The Transition Network has grown from one UK small town to a global community of regional hubs connecting multiple countries within language groups or geographic regions, and thousands of individual community groups across the world. It is a fluid, self governing organisation following principles and focused on local action, enabling much to be done with as little red tape and time-consuming governance as is only really necessary. The garden sharing schemes are good examples of this – fluid arrangements made to suit people and communities at particular times. They do not always last, but ebb and flow according to local need and demand.

Scope and evidence

  • The Landless Workers Movement (Movimento dos Trabalhadores Rurais Sem Terra or MST) is the country’s biggest social movement, with over 1.5 million members. Here, less than 3% of the population owns two-thirds of the land and more than half of it lies unused.
  • MST aims for a radical transformation of land distribution by using Article 184 of the Brazilian Constitution of 1988, which states that unused farmland should be expropriated and used for redistribution. MST pressures the government into fulfilling its constitutional obligation using direct action and occupation.
  • To date, 350,000 families now have legal ownership of small farms as a result.
    MST was officially founded in 1984 at Cascavel in the southern Brazilian state of Paraná, although its roots go back to the peasant uprisings and the organizational activities of progressive wings of the Roman Catholic Church before and during the military dictatorship of the 1960s.
  • But many lost their lives in the process and 17 April is designated International Day of Peasant Struggle in memory of the 19 MST members killed and 69 wounded under a police attack in 1996.
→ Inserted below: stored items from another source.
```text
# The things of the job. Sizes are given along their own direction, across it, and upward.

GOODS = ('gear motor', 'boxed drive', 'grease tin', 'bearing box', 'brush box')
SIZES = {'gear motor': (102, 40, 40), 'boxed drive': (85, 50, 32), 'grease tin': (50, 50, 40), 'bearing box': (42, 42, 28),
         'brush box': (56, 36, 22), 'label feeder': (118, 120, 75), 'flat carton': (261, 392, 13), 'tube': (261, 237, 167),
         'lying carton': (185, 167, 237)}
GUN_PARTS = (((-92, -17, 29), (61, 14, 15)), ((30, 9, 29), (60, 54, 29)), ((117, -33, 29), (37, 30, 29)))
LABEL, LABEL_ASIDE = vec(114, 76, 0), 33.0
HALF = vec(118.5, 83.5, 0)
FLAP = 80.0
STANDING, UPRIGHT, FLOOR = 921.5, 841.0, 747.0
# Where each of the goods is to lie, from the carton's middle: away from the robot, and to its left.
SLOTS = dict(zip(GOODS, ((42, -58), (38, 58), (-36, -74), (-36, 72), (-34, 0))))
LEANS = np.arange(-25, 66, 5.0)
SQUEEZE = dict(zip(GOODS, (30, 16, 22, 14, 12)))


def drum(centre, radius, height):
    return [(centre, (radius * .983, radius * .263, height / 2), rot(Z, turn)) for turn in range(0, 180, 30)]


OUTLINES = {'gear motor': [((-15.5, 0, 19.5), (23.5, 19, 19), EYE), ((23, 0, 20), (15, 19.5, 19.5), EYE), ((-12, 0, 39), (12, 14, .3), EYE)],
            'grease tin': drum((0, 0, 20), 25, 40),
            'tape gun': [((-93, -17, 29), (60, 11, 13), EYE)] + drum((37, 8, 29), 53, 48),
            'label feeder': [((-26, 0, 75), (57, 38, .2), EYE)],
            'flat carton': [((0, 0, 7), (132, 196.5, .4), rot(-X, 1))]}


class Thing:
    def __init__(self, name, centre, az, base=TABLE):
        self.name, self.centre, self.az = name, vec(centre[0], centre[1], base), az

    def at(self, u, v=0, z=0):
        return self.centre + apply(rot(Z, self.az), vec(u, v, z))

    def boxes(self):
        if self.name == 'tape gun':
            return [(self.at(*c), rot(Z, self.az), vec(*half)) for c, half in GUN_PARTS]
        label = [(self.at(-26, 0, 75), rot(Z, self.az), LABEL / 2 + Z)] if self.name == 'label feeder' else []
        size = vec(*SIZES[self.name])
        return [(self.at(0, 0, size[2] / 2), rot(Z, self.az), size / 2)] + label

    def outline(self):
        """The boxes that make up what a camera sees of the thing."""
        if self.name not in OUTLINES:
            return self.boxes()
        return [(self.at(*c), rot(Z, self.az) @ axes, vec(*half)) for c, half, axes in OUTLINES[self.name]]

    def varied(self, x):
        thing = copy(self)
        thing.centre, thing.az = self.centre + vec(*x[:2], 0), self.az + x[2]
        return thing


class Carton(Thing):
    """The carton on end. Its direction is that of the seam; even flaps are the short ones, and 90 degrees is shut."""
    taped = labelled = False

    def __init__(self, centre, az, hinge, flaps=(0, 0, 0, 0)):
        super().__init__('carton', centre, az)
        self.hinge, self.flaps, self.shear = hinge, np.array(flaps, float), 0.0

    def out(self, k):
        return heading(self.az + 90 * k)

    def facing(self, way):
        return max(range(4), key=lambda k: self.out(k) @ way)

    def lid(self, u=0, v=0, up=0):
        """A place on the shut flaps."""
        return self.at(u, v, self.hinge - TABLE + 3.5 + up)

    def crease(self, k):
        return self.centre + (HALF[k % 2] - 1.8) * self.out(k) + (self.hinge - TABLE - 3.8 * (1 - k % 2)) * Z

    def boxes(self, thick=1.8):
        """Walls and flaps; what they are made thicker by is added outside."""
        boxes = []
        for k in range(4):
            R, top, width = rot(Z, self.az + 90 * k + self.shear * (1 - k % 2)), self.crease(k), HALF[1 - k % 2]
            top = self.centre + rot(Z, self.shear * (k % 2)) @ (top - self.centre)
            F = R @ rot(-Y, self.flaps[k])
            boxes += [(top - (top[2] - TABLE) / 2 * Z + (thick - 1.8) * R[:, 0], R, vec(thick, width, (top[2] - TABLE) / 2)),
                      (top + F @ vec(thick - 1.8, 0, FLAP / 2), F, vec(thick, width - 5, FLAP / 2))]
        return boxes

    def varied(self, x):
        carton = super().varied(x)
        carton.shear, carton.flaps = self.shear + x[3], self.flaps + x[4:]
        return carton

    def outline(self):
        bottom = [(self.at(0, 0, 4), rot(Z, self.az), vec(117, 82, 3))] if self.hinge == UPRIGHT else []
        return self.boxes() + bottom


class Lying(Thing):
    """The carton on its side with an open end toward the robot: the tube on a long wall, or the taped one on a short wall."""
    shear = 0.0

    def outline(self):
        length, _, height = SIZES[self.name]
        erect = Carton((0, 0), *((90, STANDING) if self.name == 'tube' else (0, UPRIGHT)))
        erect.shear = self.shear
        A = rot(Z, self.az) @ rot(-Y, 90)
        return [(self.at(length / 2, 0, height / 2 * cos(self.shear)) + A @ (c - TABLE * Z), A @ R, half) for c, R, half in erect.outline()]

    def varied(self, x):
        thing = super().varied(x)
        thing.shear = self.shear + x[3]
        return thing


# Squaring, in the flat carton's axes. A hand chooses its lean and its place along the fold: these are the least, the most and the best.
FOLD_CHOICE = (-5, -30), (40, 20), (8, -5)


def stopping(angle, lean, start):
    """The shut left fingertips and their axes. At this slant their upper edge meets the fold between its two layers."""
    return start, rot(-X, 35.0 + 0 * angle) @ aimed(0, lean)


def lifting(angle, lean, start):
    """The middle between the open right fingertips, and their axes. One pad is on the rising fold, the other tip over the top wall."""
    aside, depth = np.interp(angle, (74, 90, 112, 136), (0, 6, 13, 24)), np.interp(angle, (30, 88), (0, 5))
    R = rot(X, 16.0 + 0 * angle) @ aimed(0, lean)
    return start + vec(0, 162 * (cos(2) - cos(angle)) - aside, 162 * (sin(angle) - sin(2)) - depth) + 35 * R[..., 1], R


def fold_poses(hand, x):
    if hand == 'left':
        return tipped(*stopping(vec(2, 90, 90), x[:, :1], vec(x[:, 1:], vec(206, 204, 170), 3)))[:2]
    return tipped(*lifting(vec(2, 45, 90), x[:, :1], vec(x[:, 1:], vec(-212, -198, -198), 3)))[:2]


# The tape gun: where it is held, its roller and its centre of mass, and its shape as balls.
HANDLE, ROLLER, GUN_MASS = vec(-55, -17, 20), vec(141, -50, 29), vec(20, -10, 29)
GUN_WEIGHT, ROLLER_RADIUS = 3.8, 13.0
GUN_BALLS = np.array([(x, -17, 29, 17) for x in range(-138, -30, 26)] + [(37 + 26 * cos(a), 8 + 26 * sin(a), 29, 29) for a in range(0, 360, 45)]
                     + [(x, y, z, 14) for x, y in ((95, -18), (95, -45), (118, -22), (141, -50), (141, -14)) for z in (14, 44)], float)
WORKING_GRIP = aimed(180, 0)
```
  • The Florestan Fernandes National School (ENFF) was built in five years by MST members and in its first five years around 16,000 activists from Latin American and African social movements passed through it.
  • It’s estimated that more than 400 million acres of farmland in the US will change hands over the next two decades as a generation of farmers and ranchers retire, with the average age of farmers in the United States being 58.
  • In the US, from 2012 to 2017, mid-size agriculture lost 37 farms a day.
  • In North America, the community land trust (CLT) has emerged as a successful tool for urban communities to enable poorer people to own homes and to fight back against the gentrification of areas.
  • A CLT generally owns the full title to its lands and grants long term (like 99-year) renewable leases to those who will actually use the land.
  • The Agrarian Trust works by holding agricultural land in a community trust to ensure that elderly farmers have the opportunity to pass on their craft while also still preserving the ecology of their land. It is now engaged with 12 foundation farms/ranches to create 10 Agrarian Commons in 10 states across the US.
  • While the commons closely resembles the CLT structure, the focus on farms and the collaboration with multiple local farm-based CLTs that are aligned collectively is what makes the Agrarian Commons model unique.
  • A landshare scheme was started in 2009 by a TV show host, chef and sustainable food campaigner, Hugh Fearnly-Whittingstall. It put people who have land they were not using in touch with people nearby who are wanting to cultivate their own fruit and vegetables. Over 75,000 people signed up, growing into a large and thriving community of growers, sharers and helpers, although the scheme fizzled out in 2016.
  • The garden sharing idea was part of Transition Towns from its birth in the UK Devon town of Totnes in 2006.